I must have gotten a cab home. I didn’t remember that part.

“You’re depressed. Maybe you should talk to someone,” Anna suggested outside the bathroom.

“I’m not depressed. I’m doing great. Why wouldn’t I be?” I asked. I looked at my reflection in the mirror. I was in a right state. I hadn’t shaved in god knows how long. My hair had started to grow out and stuck out all over my head. I was a fucking mess.

I flushed the toilet and slowly made my way back to my bedroom. Anna was picking up clothes off the floor. She held out a T-shirt I was pretty sure I had puked on last night. “This is disgusting. You need to clean yourself up and get to the damn stadium.”

Blah.
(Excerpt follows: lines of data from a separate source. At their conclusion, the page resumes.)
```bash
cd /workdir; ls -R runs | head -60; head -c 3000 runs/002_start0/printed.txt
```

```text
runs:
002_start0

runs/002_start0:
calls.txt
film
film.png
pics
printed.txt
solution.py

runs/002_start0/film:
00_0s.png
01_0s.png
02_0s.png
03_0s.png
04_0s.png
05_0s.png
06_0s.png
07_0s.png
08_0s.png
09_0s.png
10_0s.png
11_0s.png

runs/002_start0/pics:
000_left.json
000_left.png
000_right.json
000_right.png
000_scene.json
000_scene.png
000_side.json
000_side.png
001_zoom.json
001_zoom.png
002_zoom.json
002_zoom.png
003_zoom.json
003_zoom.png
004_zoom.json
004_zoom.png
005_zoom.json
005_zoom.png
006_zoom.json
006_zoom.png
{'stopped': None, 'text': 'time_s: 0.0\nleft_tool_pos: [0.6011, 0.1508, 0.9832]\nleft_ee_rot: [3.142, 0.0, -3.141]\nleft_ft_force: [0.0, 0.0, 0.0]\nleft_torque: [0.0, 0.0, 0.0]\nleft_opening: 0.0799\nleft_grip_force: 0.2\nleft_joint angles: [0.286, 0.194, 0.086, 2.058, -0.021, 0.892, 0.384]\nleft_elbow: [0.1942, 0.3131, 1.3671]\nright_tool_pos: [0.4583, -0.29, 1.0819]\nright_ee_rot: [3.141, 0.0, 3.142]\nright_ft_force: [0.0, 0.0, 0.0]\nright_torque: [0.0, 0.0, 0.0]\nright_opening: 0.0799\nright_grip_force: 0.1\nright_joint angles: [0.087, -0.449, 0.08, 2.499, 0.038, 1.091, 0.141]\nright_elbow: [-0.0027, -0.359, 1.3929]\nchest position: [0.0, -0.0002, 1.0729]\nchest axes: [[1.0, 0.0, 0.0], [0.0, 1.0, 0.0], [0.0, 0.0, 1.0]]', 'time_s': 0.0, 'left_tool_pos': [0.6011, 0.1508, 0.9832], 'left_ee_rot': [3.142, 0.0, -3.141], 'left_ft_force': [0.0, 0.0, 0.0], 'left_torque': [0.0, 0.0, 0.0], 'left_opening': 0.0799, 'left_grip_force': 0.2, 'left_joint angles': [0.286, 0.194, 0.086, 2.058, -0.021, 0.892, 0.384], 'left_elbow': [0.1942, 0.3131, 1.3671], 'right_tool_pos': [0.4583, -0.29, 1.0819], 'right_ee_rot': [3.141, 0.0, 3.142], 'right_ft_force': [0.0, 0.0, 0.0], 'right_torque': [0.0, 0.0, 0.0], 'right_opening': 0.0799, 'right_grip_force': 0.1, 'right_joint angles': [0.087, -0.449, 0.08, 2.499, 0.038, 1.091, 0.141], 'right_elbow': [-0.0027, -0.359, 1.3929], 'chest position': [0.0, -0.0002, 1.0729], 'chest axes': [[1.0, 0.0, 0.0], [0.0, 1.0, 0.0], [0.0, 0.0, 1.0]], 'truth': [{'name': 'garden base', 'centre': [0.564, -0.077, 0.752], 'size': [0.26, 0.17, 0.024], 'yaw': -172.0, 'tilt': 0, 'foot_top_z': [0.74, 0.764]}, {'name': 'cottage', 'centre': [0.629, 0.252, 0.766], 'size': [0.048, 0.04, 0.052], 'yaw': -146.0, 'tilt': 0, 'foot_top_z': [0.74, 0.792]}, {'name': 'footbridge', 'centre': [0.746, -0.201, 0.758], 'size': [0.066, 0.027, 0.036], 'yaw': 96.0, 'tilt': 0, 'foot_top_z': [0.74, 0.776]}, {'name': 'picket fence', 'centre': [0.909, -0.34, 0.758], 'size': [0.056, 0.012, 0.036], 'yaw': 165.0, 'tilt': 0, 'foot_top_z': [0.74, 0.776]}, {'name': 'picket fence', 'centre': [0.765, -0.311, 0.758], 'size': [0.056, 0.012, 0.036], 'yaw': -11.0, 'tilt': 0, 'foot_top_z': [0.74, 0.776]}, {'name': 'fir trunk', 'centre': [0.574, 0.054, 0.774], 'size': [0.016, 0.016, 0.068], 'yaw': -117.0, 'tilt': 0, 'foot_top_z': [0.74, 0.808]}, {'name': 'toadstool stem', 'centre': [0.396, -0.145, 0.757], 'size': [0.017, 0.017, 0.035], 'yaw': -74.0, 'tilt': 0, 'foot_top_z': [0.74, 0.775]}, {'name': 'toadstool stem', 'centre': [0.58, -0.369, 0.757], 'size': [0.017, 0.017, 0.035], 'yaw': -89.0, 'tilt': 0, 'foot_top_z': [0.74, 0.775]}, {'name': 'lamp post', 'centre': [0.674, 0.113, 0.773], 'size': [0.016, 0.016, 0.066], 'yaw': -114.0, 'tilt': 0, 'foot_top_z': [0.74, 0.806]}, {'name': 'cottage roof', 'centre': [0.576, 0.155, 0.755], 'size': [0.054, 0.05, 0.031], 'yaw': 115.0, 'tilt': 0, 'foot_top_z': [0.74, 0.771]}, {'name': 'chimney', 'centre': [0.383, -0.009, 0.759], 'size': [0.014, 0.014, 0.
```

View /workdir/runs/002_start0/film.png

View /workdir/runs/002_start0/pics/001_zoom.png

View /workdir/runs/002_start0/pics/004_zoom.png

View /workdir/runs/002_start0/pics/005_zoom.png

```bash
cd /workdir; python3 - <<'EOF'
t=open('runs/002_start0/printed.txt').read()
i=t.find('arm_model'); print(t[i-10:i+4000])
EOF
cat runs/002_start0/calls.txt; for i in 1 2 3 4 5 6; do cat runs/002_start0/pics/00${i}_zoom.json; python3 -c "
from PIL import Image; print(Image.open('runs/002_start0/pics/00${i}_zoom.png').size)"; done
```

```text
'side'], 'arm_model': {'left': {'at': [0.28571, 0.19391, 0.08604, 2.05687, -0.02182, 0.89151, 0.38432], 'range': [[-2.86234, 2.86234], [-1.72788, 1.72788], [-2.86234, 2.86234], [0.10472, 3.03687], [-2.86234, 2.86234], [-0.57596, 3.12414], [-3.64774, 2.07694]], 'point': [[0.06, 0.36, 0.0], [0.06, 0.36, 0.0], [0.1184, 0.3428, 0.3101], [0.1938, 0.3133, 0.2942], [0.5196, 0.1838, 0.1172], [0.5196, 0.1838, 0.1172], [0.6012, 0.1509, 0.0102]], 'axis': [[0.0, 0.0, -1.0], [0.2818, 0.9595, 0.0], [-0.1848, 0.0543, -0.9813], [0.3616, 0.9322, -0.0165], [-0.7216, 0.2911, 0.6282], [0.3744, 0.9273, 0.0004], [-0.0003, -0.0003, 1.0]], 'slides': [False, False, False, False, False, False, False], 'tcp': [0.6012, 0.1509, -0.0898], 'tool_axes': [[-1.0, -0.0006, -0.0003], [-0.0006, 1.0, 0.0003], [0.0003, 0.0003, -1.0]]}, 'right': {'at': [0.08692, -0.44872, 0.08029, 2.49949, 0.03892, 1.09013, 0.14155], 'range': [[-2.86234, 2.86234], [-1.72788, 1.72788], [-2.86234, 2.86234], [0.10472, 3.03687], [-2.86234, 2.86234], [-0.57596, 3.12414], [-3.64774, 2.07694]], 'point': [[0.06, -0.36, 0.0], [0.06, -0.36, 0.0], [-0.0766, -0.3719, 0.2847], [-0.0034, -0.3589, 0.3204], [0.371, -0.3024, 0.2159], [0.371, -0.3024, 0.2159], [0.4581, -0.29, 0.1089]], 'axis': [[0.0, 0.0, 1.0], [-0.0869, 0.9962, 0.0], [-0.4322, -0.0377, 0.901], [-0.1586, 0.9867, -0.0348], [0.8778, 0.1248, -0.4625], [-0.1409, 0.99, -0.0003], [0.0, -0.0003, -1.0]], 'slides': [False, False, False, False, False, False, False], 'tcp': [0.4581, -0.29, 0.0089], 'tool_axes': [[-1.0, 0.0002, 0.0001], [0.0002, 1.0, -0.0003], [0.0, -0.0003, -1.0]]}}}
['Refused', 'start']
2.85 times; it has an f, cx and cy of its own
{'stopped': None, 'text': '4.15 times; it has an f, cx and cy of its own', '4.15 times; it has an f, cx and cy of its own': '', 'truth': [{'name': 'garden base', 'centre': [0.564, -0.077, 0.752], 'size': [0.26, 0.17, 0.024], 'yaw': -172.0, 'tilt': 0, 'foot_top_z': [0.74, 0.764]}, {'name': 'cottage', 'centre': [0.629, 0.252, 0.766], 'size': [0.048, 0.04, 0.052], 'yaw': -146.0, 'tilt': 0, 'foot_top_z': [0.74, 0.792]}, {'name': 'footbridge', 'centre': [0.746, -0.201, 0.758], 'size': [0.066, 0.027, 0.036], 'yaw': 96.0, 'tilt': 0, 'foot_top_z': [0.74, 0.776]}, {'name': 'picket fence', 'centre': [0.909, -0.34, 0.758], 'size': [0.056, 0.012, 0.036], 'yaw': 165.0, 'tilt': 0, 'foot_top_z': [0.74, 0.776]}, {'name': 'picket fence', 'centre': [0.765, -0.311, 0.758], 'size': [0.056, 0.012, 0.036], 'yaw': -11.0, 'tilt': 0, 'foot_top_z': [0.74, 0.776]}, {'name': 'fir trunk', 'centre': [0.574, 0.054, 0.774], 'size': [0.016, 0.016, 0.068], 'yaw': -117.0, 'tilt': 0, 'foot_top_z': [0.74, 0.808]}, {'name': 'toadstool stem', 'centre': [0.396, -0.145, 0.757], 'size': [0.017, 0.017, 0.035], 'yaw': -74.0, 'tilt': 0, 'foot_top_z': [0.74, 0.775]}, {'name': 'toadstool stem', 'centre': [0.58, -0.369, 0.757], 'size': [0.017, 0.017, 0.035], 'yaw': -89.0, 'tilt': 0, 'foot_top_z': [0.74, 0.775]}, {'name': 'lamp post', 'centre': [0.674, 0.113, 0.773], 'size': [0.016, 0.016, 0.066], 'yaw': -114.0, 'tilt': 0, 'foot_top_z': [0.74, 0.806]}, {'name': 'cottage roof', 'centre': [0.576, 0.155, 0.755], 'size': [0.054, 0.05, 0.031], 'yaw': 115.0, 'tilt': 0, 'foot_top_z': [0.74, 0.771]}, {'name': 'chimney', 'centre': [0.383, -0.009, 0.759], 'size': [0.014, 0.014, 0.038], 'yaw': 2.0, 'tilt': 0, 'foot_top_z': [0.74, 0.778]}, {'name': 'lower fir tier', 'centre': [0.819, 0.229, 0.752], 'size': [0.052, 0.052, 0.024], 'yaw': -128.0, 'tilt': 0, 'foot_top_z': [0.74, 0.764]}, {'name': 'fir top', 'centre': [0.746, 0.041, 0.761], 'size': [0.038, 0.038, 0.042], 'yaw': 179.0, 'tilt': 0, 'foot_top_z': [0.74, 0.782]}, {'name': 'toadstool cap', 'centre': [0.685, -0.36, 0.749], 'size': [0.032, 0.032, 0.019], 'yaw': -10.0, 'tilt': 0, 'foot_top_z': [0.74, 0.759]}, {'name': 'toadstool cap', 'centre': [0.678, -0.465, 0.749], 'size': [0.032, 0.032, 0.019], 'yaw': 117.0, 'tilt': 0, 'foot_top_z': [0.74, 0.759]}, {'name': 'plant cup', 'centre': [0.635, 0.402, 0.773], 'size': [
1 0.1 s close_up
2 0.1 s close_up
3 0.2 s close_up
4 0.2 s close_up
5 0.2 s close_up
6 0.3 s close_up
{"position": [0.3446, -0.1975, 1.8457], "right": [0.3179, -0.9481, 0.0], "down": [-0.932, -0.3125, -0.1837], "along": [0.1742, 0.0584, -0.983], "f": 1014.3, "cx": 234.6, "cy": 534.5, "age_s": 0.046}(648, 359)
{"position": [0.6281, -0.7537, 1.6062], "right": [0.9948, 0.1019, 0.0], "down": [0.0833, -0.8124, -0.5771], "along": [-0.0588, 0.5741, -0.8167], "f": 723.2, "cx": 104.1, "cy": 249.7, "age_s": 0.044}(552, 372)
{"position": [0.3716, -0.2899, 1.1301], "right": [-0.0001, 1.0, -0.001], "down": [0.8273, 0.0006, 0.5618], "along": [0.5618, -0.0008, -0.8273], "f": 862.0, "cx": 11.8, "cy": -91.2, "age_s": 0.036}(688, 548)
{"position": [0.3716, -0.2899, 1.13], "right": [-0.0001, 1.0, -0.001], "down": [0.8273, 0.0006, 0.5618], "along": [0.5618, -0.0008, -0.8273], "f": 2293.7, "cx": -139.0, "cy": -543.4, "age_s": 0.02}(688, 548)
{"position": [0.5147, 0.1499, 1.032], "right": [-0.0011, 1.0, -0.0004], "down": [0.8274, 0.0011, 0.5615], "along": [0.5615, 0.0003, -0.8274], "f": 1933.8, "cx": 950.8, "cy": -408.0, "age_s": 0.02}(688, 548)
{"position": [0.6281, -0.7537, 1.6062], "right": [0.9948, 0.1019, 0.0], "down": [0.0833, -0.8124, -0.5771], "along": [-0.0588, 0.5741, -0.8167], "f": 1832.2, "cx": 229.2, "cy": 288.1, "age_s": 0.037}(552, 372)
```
Blah. Blah.

I collapsed back on the bed, my head pounding. I was hungover. And my heart hurt. I knew what she was saying was reasonable.

But I didn’t want reasonable.

But I didn’t want to do anything but lie in bed and drink the past six weeks away.

Six weeks.

That’s all it took for my life to collapse.

“If you miss her so much, call her. Stop being such a whiny minge.”

“Shut up, will you?” I groaned.

“I know you said you ended things because she wasn’t coming back, that she had to stay in the states with her mother. But why? Couldn’t you make a long distance thing work? I thought you loved her. You were happy.”

“We were happy, goddamn it! Now mind your own fucking business!” I shouted.

“Snap out of it, brother, you’re being a bloody drama queen—”

“She left. She’s not coming back. She left me,” I mumbled.

Anna threw the vomit covered shirt at my face. “You’re an arsehole, Lucas Bradley. She had to stay to take care of her mother and you’re over here whining that she left you. I know you have some serious abandonment issues because of Dad—”

“Don’t you dare bring him into this. It has nothing to do with that wank stain.”

Anna rolled her eyes. “You’re being a child. About Morgan. About football. About everything. Grow the hell up and be a man already. No one has patience for this woe’ is me bollocks.”

She lifted up my overflowing hamper of dirty clothes. “I’m doing your laundry just this once because I can smell them from the hallway. But you need to get your act together. And fast.” She left the room in a huff, slamming the door behind her.

I looked at the time. I should have been at the stadium an hour ago.